Concept explainers
Interpretation:
The complete IUPAC name of the given molecule is to be written.
Concept introduction:
When assigning priorities to substituents, the atom having the greater
If substituents are attached by the same atom, the tiebreaker is applied.
For each substituent, the set of three atoms one bond away from its point of attachment is to be identified.
In each set, arrange the three atoms from the highest to the lowest priority. Compare each set’s highest-priority atom.
If they are different, then the atom that has the higher priority corresponds to the higher-priority substituent.
If the highest-priority atoms from each set are identical, then compare each set’s second highest priority corresponding to the higher priority substituent. If the second-highest-priority atoms from each set are identical, then compare each set’s lowest-priority atom to break the tie.
When the fourth priority substituent is pointing away (it is attached by a dash bond) and the first, second, and third priority substituents are arranged clockwise, the configuration is R.
When the fourth priority substituent is pointing away (it is attached by a dash bond) and the first, second, and third priority substituents are arranged counterclockwise, the configuration is S.
If the fourth priority substituent is attached by a wedge bond, then the clockwise or counterclockwise arrangement of the first, second, and third priority substituents is determined, and that arrangement is reversed before assigning R or S.

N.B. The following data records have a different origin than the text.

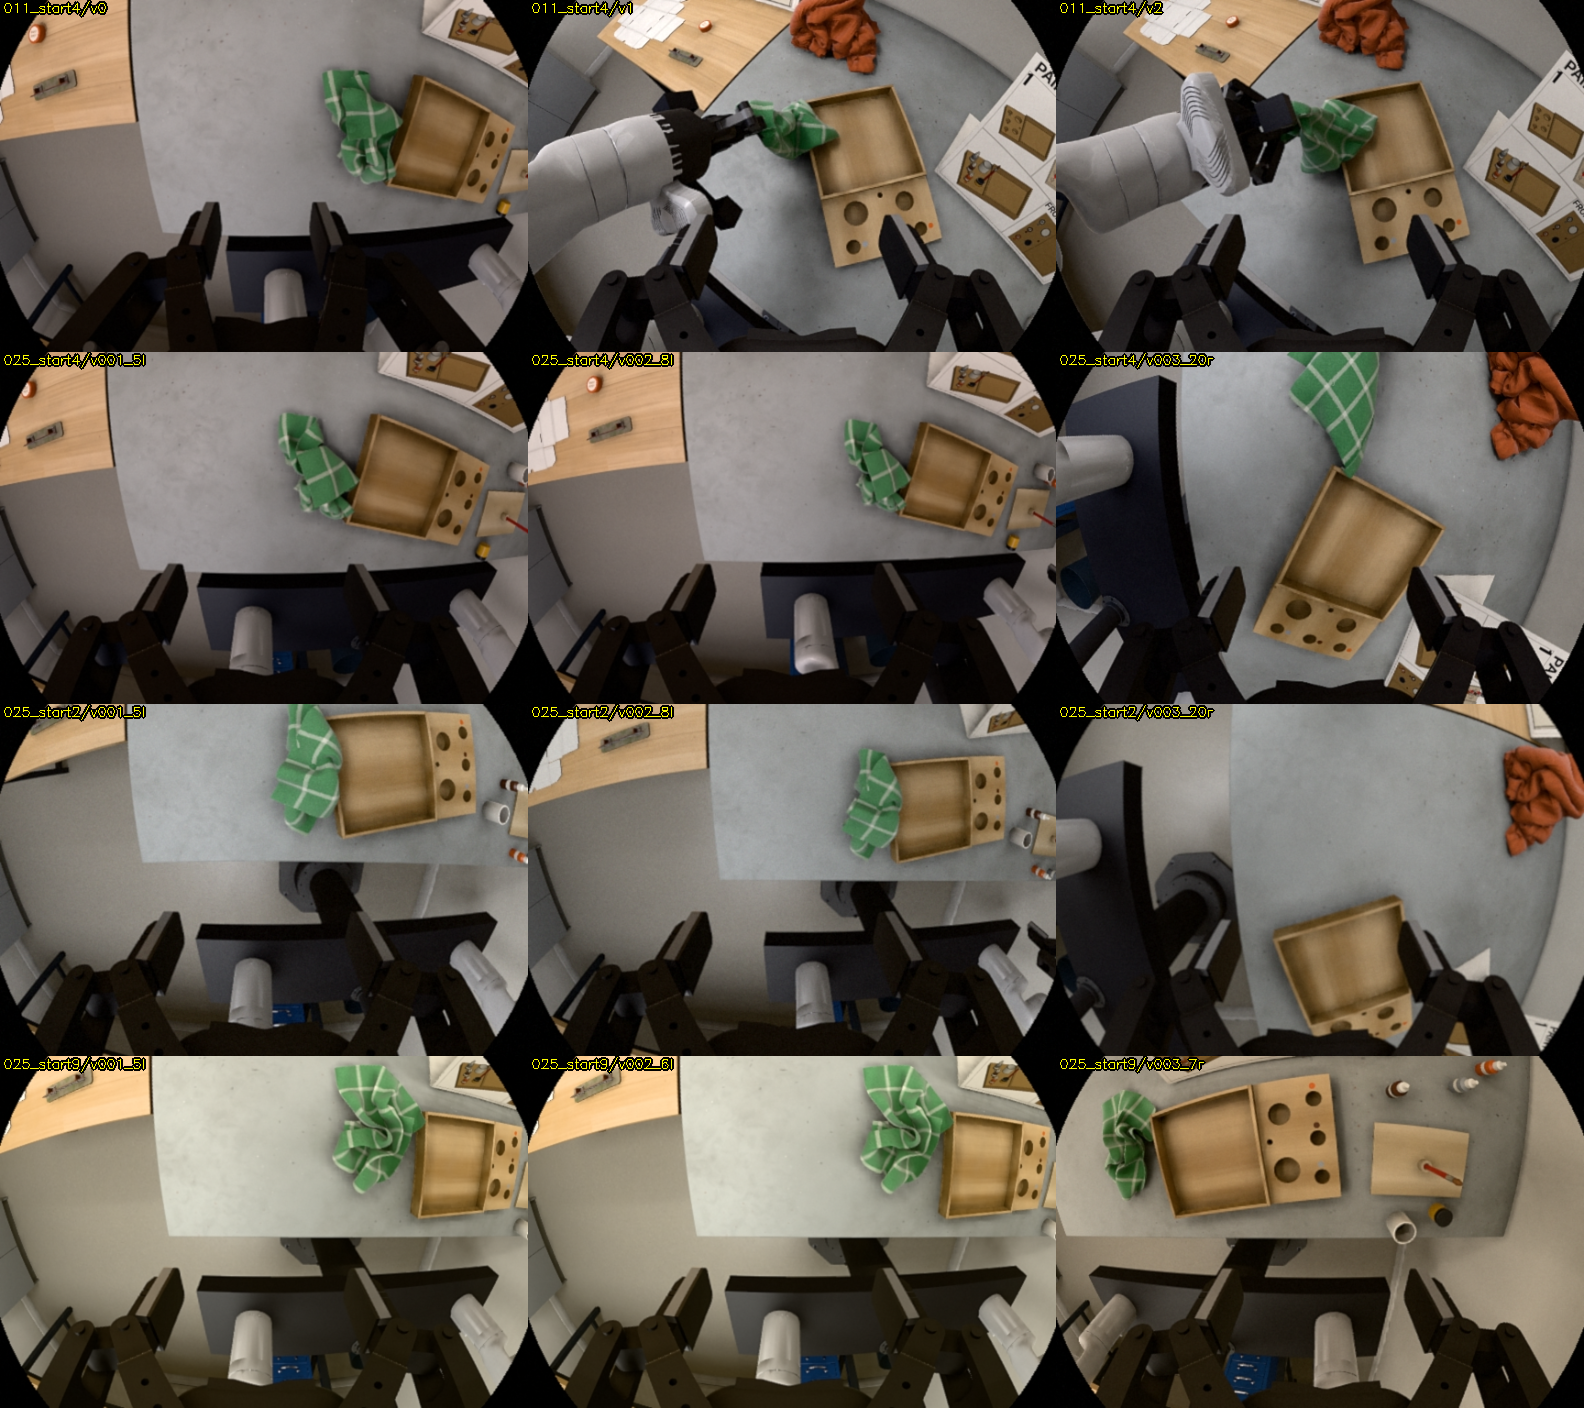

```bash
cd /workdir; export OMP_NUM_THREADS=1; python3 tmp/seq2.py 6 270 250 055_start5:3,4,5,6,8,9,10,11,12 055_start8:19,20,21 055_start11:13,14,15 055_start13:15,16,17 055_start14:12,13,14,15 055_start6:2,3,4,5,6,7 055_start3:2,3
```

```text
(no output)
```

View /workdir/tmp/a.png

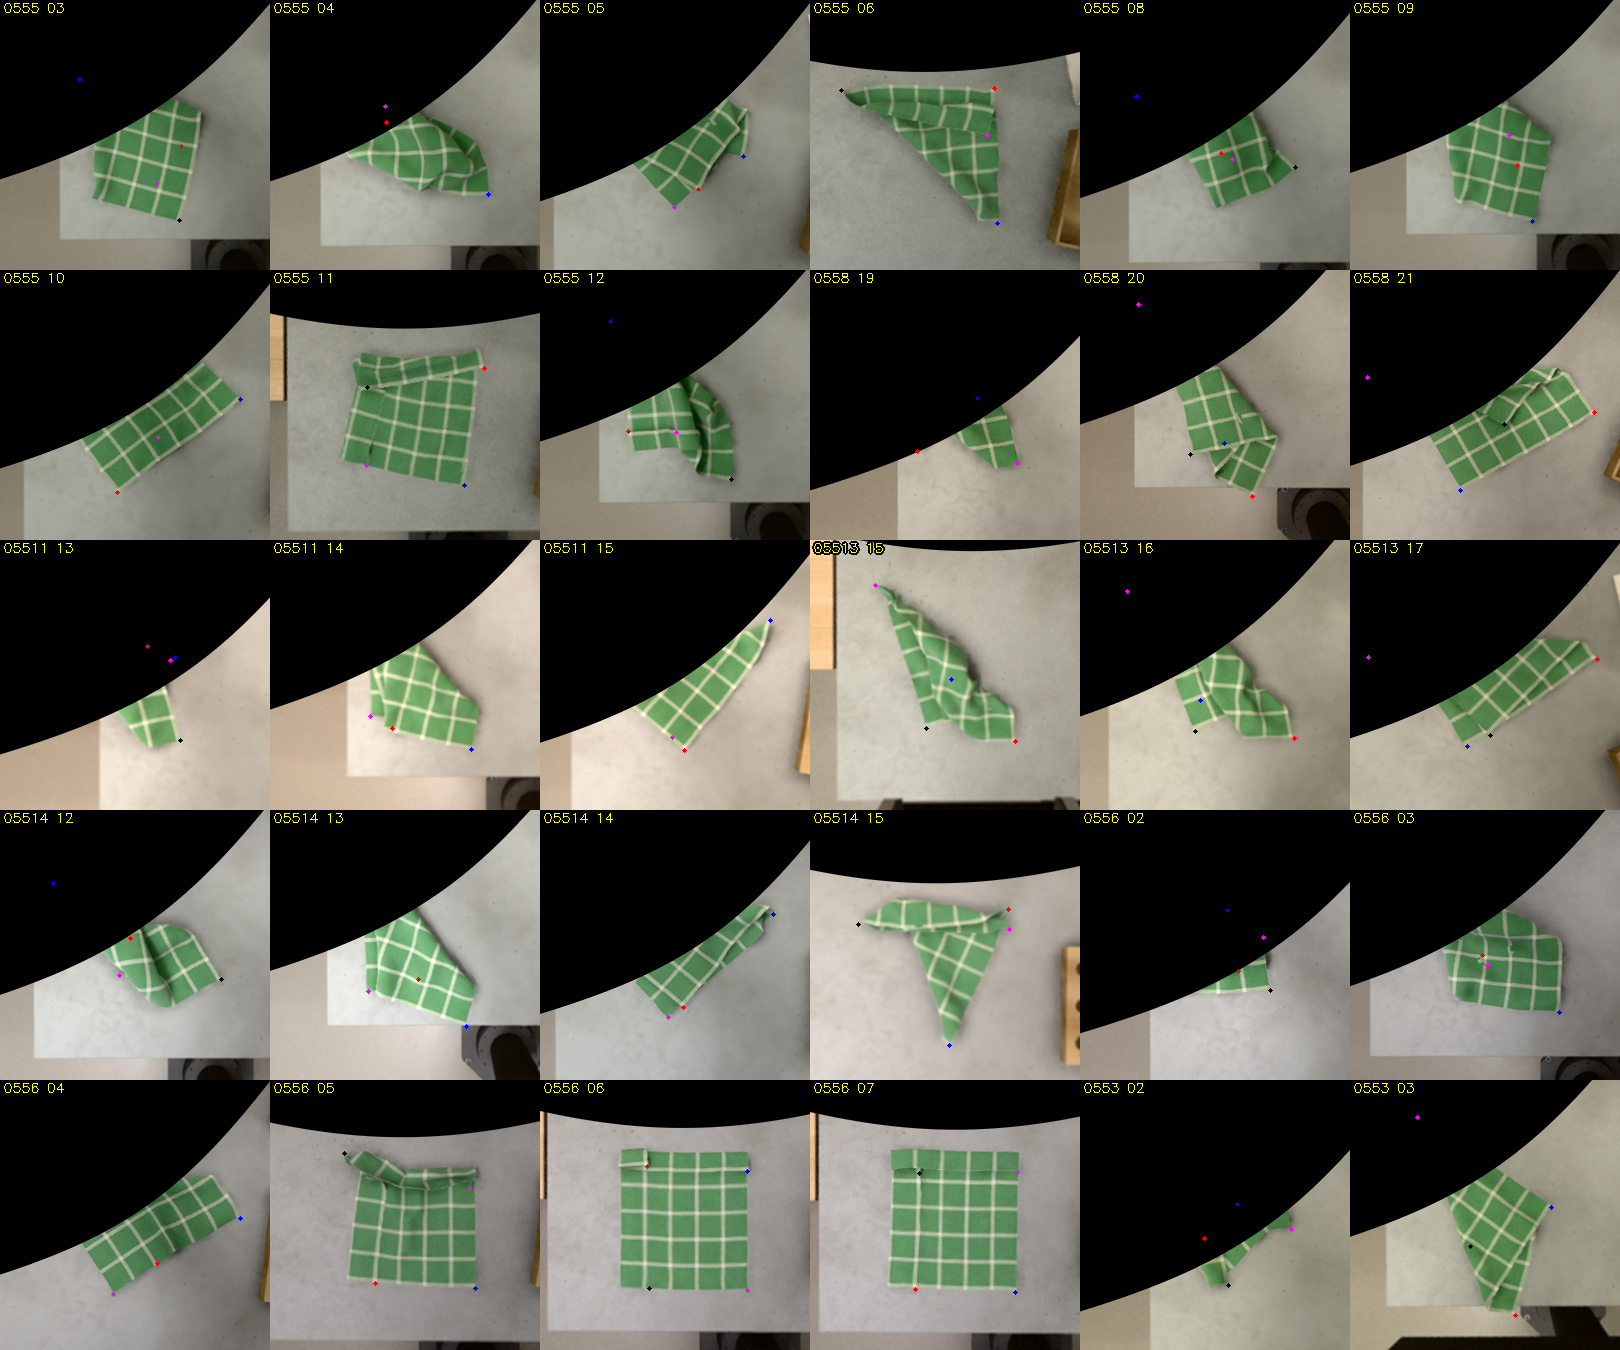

If the fourth priority substituent is in the plane of the page, then it is switched with the substituent that points away. Then the clockwise or counterclockwise arrangement of the first, second, and third priority substituents is determined, and that arrangement is reversed before assigning R or S.
When writing the IPUAC name, the R or S designation is written in parenthesis for each asymmetric carbon atom, and hyphens are used to separate those designations from the rest of the IUPAC name.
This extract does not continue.